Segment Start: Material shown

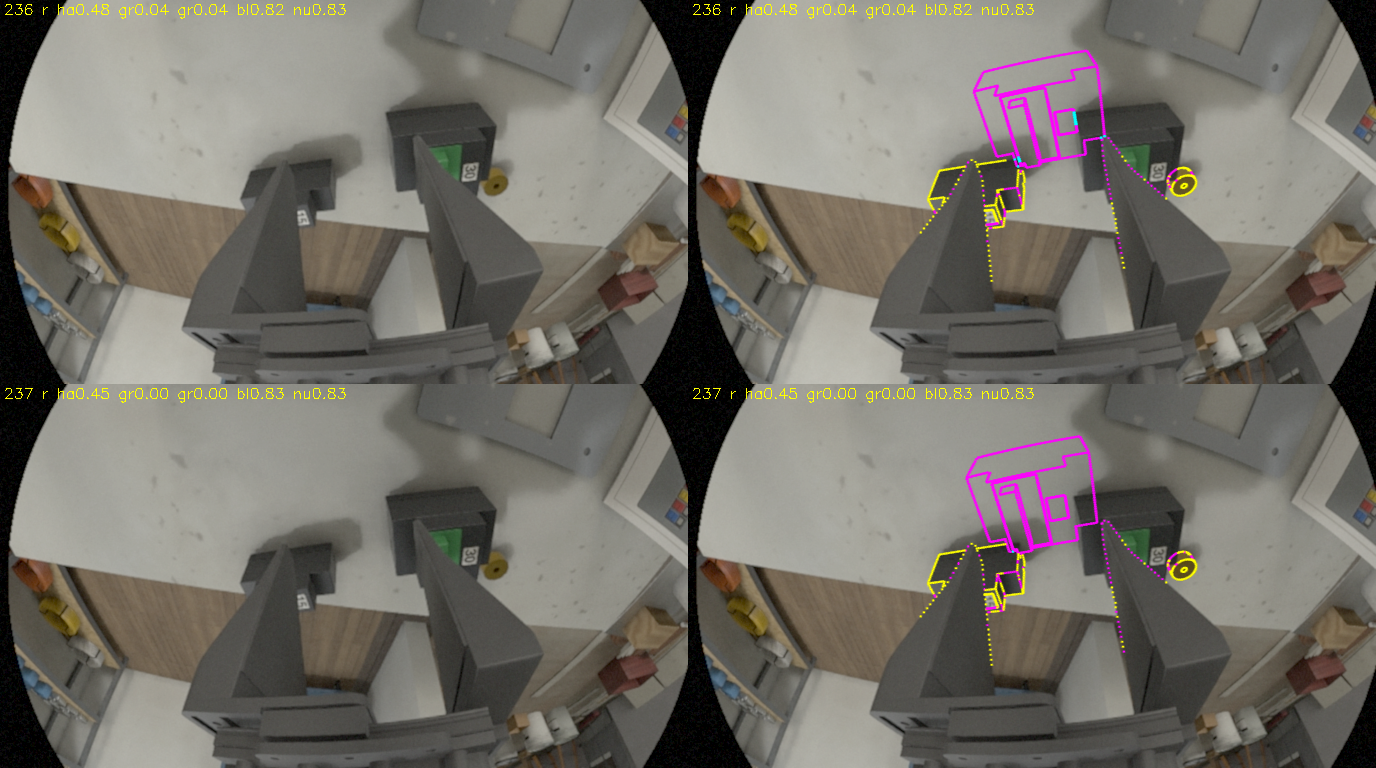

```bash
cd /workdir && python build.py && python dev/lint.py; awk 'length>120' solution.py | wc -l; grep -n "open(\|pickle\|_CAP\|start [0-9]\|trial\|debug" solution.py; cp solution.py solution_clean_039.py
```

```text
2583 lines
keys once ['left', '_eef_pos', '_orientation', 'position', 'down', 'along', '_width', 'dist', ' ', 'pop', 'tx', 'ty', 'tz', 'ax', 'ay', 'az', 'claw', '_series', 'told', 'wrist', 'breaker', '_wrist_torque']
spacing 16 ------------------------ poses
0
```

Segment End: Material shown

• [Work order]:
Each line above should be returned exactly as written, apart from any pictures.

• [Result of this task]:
```bash
cd /workdir && python build.py && python dev/lint.py; awk 'length>120' solution.py | wc -l; grep -n "open(\|pickle\|_CAP\|start [0-9]\|trial\|debug" solution.py; cp solution.py solution_clean_039.py
```

```text
2583 lines
keys once ['left', '_eef_pos', '_orientation', 'position', 'down', 'along', '_width', 'dist', ' ', 'pop', 'tx', 'ty', 'tz', 'ax', 'ay', 'az', 'claw', '_series', 'told', 'wrist', 'breaker', '_wrist_torque']
spacing 16 ------------------------ poses
0
```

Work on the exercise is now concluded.